Kambodscha unter Beschuß

Das asiatische Königreich als „feuerfreie Zone“: Das Image, der Boom und die Touristenmorde  ■ Von Volker Klinkmüller

„Kambodscha ist eine „feuerfreie Zone“ und birgt tödliche Risiken für Touristen! Das zumindest steht im neuen „Fielding's guide to the world's most dangerous places“ (Fieldings Führer zu den gefährlichsten Plätzen der Welt), der in den USA erschienen ist und die Gefahren in 41 Staaten beschreibt. Die Autoren gaben dem Königreich, das durch seine Tempelanlagen von Angkor Wat zu den attraktivsten Reisezielen Asiens gehört, und seit April 1994 durch sieben Morde an Touristen in die Schlagzeilen geraten ist, fünf Sterne und damit – wie auch Algerien, Tschetschenien, Kolumbien und Liberia – die schlechtest mögliche Bewertung.

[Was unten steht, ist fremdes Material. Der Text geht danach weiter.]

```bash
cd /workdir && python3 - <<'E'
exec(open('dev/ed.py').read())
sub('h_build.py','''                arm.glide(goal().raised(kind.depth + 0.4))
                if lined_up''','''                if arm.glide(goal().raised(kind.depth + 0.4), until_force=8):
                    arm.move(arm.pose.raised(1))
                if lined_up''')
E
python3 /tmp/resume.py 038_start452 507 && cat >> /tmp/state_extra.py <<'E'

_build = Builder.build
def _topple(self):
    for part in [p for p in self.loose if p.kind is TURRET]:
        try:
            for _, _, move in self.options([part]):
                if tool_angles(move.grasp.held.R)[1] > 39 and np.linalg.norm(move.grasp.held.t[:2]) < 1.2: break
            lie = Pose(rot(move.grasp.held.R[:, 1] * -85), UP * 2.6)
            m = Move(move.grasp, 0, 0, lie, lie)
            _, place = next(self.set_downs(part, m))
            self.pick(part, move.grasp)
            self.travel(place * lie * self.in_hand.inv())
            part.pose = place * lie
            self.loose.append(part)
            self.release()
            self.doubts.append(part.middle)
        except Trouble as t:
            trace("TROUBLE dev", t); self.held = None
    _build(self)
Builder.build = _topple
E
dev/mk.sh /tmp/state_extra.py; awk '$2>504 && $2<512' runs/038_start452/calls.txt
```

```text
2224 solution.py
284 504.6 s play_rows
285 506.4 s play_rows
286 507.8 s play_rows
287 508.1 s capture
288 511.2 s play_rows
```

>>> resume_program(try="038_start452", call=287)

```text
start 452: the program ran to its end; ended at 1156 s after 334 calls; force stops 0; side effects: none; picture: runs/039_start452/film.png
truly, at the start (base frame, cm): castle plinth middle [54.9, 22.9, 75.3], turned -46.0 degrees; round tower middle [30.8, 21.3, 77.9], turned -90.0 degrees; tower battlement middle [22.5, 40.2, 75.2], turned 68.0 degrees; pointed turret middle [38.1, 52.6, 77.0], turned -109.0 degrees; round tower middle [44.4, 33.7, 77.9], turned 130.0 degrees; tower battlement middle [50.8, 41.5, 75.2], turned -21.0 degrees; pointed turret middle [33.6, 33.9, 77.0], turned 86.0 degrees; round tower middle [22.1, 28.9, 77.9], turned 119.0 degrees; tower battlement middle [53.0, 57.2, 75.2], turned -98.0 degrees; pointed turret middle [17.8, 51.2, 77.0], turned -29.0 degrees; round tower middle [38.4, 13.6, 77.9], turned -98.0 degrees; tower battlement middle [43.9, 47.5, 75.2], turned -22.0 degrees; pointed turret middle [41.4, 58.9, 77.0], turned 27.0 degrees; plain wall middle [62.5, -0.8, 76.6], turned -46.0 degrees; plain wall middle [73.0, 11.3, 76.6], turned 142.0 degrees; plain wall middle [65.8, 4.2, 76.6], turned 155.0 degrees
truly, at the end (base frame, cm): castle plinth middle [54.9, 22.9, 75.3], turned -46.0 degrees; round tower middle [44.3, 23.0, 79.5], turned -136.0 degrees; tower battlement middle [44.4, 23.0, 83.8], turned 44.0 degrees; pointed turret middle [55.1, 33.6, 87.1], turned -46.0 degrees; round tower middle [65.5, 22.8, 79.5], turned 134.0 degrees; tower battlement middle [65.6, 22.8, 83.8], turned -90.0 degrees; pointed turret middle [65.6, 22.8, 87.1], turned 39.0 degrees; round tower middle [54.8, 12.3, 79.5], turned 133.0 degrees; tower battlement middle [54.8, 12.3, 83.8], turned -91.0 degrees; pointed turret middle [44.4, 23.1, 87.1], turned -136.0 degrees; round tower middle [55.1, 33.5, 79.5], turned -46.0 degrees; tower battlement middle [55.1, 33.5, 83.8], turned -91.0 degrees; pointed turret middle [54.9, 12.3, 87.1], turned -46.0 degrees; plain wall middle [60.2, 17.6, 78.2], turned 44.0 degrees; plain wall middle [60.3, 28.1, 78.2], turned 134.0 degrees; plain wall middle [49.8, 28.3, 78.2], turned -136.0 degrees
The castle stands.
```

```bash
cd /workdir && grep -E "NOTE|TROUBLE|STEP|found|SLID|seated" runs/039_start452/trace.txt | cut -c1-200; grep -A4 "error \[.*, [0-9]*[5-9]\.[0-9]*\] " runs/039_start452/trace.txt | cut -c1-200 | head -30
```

Fieldings rufschädigende Botschaft hat unter Vertretern von Hotelgewerbe, Reiseagenturen und Regierung in der kambodschanischen Hauptstadt Phnom Penh einen Sturm der Entrüstung ausgelöst. Die Rebellen der Roten Khmer, so widersprachen sie, würden für Ausländer keine Gefahr mehr darstellen, und die Touristenattraktionen des Landes seien sicherer als jemals zuvor. Die in Kambodscha herrschende Aufbruchstimmung, die sich vor allem durch den Bau neuer Hotels in Phnom Penh, Siem Reap (Angkor) und Sihanoukville manifestiert, deutet tatsächlich eher auf einen stabilen, positiven Trend hin – wie auch die neuesten, offiziellen Besucherzahlen: Demnach reisten im ersten Halbjahr 1995 rund 90.000 Ausländer – davon 71.227 Touristen und 18.866 Geschäftsleute – ein. Im Vergleich zum Vorjahreszeitraum immerhin eine Steigerung von 35 Prozent.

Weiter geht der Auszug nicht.